Cuma günü, TCMB’nin döviz alım ihalelerine başlayabileceğine yönelik haber ardından USDTRY kuru 12,1 seviyesine kadar yükselerek haftanın son iş gününün en yüksek seviyesini test etse de, yükseliş ivmesi, yerini, günün son işlem saatlerinde ‘yine’ sert bir düşüşe terk etti. Risk iştahı olumlu seyretmesine paralel, kapanışa doğru artan alımlarla, BİST100 endeksi günü %4,8 artış kaydederek tamamladı. CDS risk primi ise 600 seviyelerinin üzerinden gerileyerek 550 baz puana yaklaştı.
Geçen haftanın henüz yorgunluğunu üzerimizden atamadığımızı itiraf etmek gerekiyor. Türk mali piyasalarında adeta tarihine geçecek bir haftaya tanıklık ettik. Türk Lirası ‘para’ olma kavramını kaybetmeye yüz tutmuşken, ortaya konan ekonomiye yönelik reform paketi ve bunun da içinde gündeme damgasını vuran kur korumalı mevduatın yarattığı heyecan ve akabinde sahneye çıkan TCMB’nin ve kamunun döviz piyasasına yoğun müdahalesi sonrasında TL’deki değer kaybının önemli bir kısmının telafi edildiğini gördük.
Elbette, yılın iyimser bir tablo ile bitirilmek isteneceği de aşikar. Dolar bazında GSMH ve elbette şirket bilançoları, kurun gevşemesi ile yılı daha iyi bir noktada kapatacaktır. Lakin, gözler 4 Ocak tarihinde açıklanacak enflasyon rakamlarında ve elbette Perşembe günü açıklanacak TCMB ve BDDK’nın haftalık bültenlerinde; odağında da DTH rakamlarına olacaktır.
Cuma günü, dövize endeksli mevduat ürününe ilişkin olarak yapılan güncelleme ile azami faiz oranı, TCMB’nin politika faizinin 3 puan üzeri olarak belirlendi. Mevcut ortamda bu oran %14+%3 = %17’ye denk geliyor.

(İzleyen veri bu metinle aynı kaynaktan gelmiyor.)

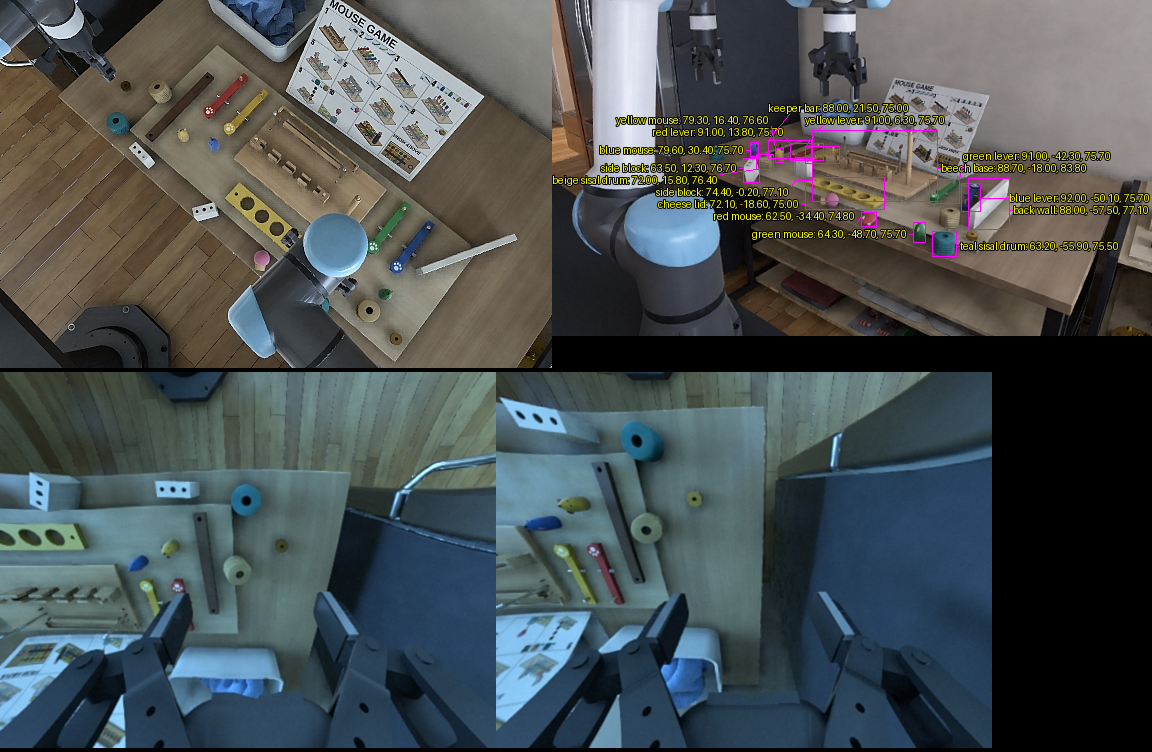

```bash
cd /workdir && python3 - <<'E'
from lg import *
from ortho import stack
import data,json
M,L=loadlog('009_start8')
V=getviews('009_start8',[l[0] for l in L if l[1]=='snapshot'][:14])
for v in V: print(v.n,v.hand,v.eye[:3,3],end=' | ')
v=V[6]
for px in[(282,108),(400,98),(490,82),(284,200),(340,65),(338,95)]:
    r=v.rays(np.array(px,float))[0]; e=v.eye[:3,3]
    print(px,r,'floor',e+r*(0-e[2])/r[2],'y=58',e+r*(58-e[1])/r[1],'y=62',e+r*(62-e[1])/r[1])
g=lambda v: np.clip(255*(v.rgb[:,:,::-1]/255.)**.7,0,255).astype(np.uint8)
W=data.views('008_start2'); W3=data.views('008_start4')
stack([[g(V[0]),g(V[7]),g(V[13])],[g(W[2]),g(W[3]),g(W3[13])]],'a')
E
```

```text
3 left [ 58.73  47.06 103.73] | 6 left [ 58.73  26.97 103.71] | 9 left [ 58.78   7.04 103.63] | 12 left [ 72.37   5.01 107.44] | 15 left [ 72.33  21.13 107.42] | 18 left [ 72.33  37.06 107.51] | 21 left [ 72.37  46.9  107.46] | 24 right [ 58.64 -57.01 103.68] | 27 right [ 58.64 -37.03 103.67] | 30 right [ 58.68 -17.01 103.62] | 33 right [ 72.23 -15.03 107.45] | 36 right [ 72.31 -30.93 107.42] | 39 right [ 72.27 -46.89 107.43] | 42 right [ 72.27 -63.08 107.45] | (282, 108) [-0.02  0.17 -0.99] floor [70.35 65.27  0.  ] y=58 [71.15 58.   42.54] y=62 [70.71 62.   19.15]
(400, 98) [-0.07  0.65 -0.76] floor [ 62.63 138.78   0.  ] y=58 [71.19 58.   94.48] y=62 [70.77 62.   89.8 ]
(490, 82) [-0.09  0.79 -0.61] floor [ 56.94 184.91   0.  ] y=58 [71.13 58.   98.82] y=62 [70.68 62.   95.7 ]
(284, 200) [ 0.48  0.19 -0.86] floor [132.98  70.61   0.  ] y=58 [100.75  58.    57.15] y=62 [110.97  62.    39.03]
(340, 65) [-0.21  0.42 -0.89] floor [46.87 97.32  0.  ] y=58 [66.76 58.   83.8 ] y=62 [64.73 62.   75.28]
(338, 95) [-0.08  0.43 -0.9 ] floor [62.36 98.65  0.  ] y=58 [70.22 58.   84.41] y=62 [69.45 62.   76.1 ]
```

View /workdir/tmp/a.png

TCMB’nin döviz satarak kuru bastırmaya hatta açıklanan paketi adeta güçlendirmeye çalıştığı bir ortamda, piyasada var olan TL’yi de sterilize ettiği düşünülürse, TL cephesinde yaşanan sıkışmanın mevduat faizlerinin yükselmeye başladığını, kredi faizlerinin de bu minvalde yukarıya yöneldiğini itiraf etmek gerekiyor! TCMB’nin faiz indirdiği bir dönemde, 10 yıllık tahvilin bileşik faizi %24 seviyesinde ve tüm zamanların zirvesinde yer aldığını not etmekte fayda görüyoruz. Dengelerle oynamaya gerek!
Biz içeride enflasyon – faiz, yoksa faiz – enflasyon ile uğraşırken, NASA’nın dünyaya ilk galaksiler oluştuğunda var olan haliyle bir bakış açısı kazandırmak için inşa edilen James Webb Uzay Teleskobu, Cumartesi günü erken saatlerde Güney Amerika’nın kuzeydoğu kıyılarından roketle fırlatıldı ve astronomide yeni bir çığır açtığına tanıklık ediyoruz!
Nobel Barış Ödülü sahibi ve Güney Afrika’nın apartheid (ayrılığa) karşı mücadelesinin gazisi ve hem siyahlar hem de beyazlar tarafından milletinin vicdanı olarak saygı duyulan Başpiskopos Desmond Tutu, Pazar günü 90 yaşında hayata gözlerini yumdu.
Yatırımcılar, hızla yayılan Omicron varyantı hakkındaki en son haberleri, virüsün ABD ekonomisini ne kadar etkileyebileceğine ve piyasa hisse senetleri için tarihsel olarak güçlü bir döneme girerken kazançlara ne kadar etki edebileceğine dair işaretleri yakından takip ederken, dünyada Christmas tatili haftasında ve yılın son işlem günlerinde artan vaka sayıları kaygı uyandırıyor. Reuters haberlerinde binlerce uçuşun iptal edildiğini okuyoruz. Yeni kısıtlamalar devreye girerken, bu sabah piyasa tepkisinin ise sanılanın aksine ılımlı olduğunu görüyoruz.
Yeni gün başlangıcında, Asya borsalarında hakim olan ılımlı görünümün, ABD borsalarının vadeli işlemlerine de yansıdığını görüyoruz. Gümüş 22,10 dolar seviyesinin üzerinde ; altın ise 1,750 dolar seviyesinin üzerinde kalarak yılı tehlike bölgesinden uzaklaşarak tamamlaması, umutları yeni yıla taşıyor. Bu yıl kapanış itibariyle maalesef kıymetli madenlerin yılı olamadı. Büyük bir ümitle sarıldığımız ama Haziran ayında terk ettiğimiz gümüşten istediğimiz bulamadık. Ama aklımızdaki senaryo hiç değişmedi. İlk etapta yeniden gümüş pozisyonu alacağız. Dijital altın Bitcoin ise, beklediğimiz yukarı yönlü harekete başladığına inanıyoruz.
Bugün de mali piyasaların önemli bir kısmı tatil nedeniyle kapalı konumda olacak. Türkiye’de ise makro cephede, kapasite kullanım oranı ve reel sektör güven endeksi takip edilecek.